淡薄也有等級
南朝宋大詩人顏延之(年),寫過《五君咏》的五言詩五首。所咏的五君是:阮籍、嵇康、劉伶、阮咸和向秀。第五首題曰〈向常侍〉。因為向秀曾為散騎常侍,故以其職以代其名。詩曰:“向秀甘淡薄,深心把豪素。探道好淵玄,觀書鄙章句。交呂既鴻軒,攀嵇亦鳳翥。流連河裏遊,惻愴山陽賦。”詩謂向秀甘於淡薄,即所謂清靜無為,深沉的心志寄托於文章,探求道術喜好深而玄,讀書但求會意,誠如五柳先生,讀書不求甚解,不鑽牛角尖,故曰“鄙視章句”。
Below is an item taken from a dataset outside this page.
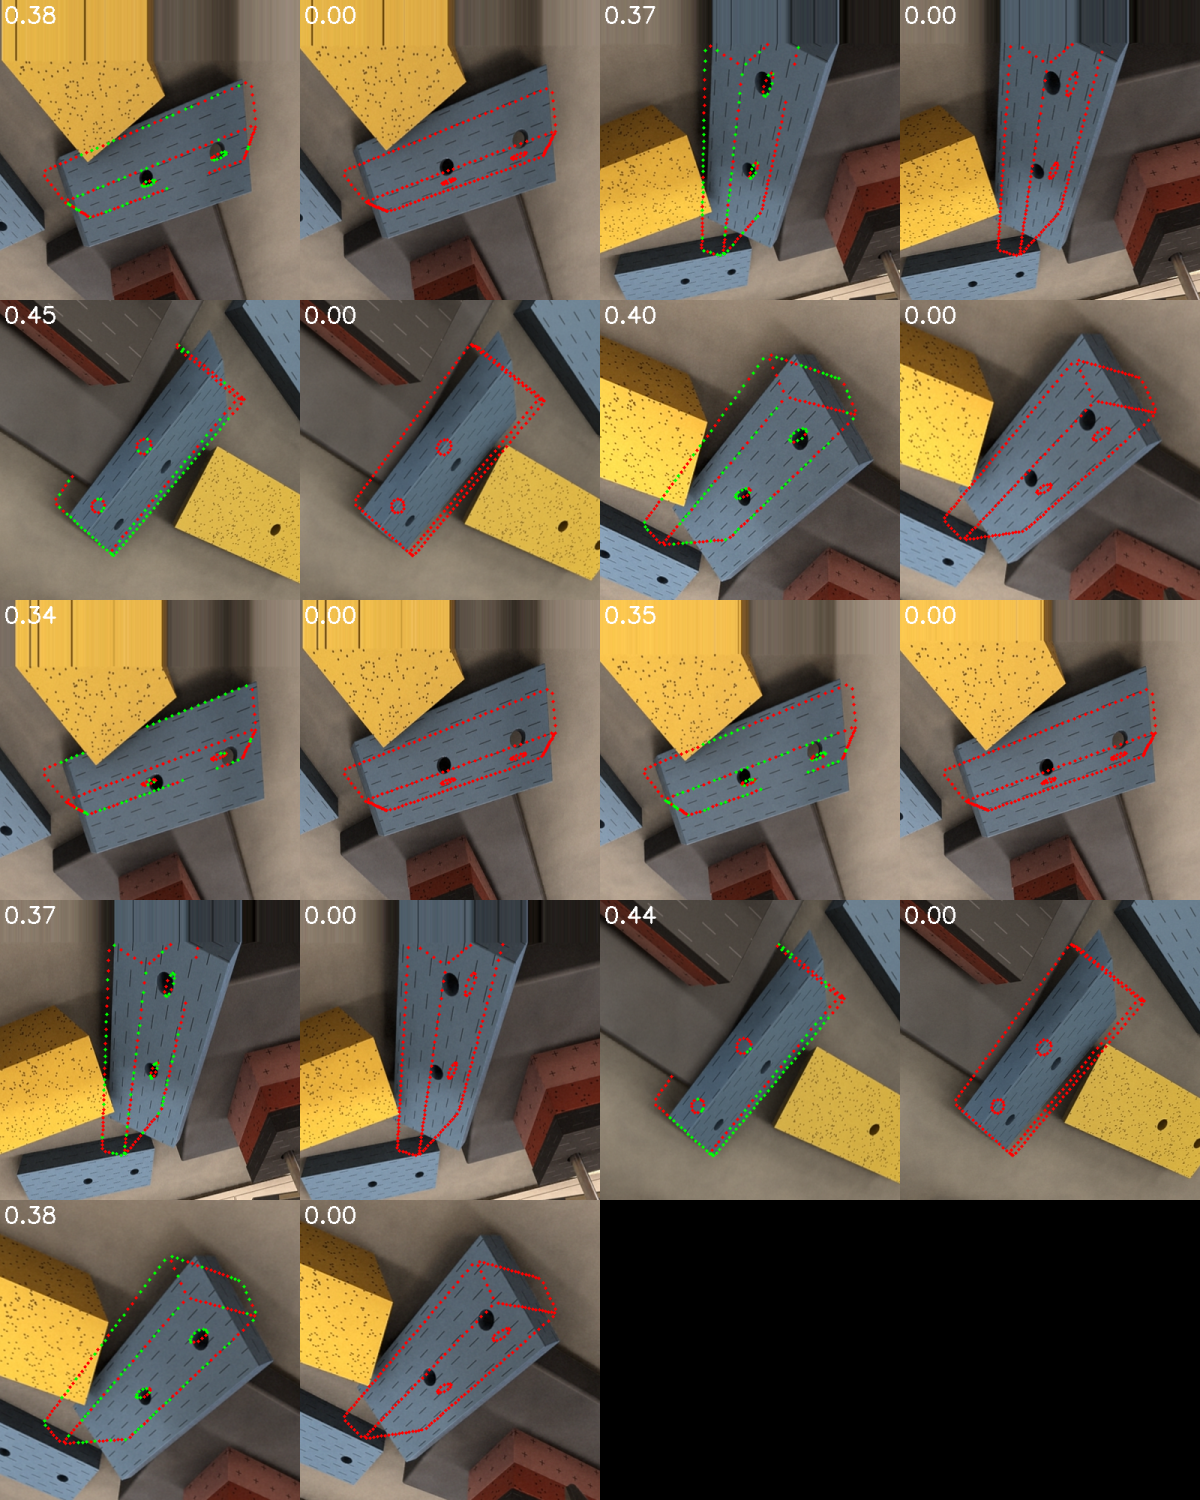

交呂(呂安,魏東平人,有濟世志,與嵇康等友善。後被其兄所誣,以不孝為司馬昭所殺,康辯其誣,亦株連遇害。),詩説“交呂既鴻軒”,指他與呂安相交,如鴻雁齊齊翱翔;與嵇康也似鸞鳳之比翼,重遊河內滿眼淚漣漣,再過山陽作賦抒懷,無限悲哀。
今天要説的不是顏延之,也不是“五君”的向秀,仍然是陳繼儒的《小窗》:“蔭映巖流之際,偃息琴書之側,寄心松竹,取樂魚鳥,則淡薄之願,於是畢矣。”看來這種生活絕不“淡薄”。淡薄者,清寒貧困之謂也,《拍案驚奇》二十九:“方纔老員外與安人的意思,嫌張家家事淡薄些,説道:‘除非張小官人中了科名,纔許他。’”而《小窗》描繪的“淡薄之願”有先決條件:“蔭映巖流之際,偃息(止息)琴書之側。”還有松竹以寄心,魚鳥而取樂,如非“張小官人中了科名”,哪得有這份“淡薄”之“清福”,只是清貧而已。
“蔭映巖流,寄心松竹。”單獨這八個字的描述,已足夠風涼,卻是“風涼話”。站在竹林七賢的角度,他們有足夠條件向上爬,然而他們放棄了榮華富貴的生活,陳繼儒説:“則淡薄之願,於是畢矣。”大概如是。
陶淵明:“人生歸有道,衣食固其端。孰是都不營,而以求自安?開春理常業,歲功聊可觀。晨出肆微動,日入負耒還。山中饒霜露,風氣亦先寒。田家豈不苦?弗獲辭此難。四體誠乃疲,庶無異患干。盥濯息簷下,斗酒散襟顏。遙遙沮溺心,千載乃相關。但願長如此,躬耕非所歎。”這才是眞淡薄。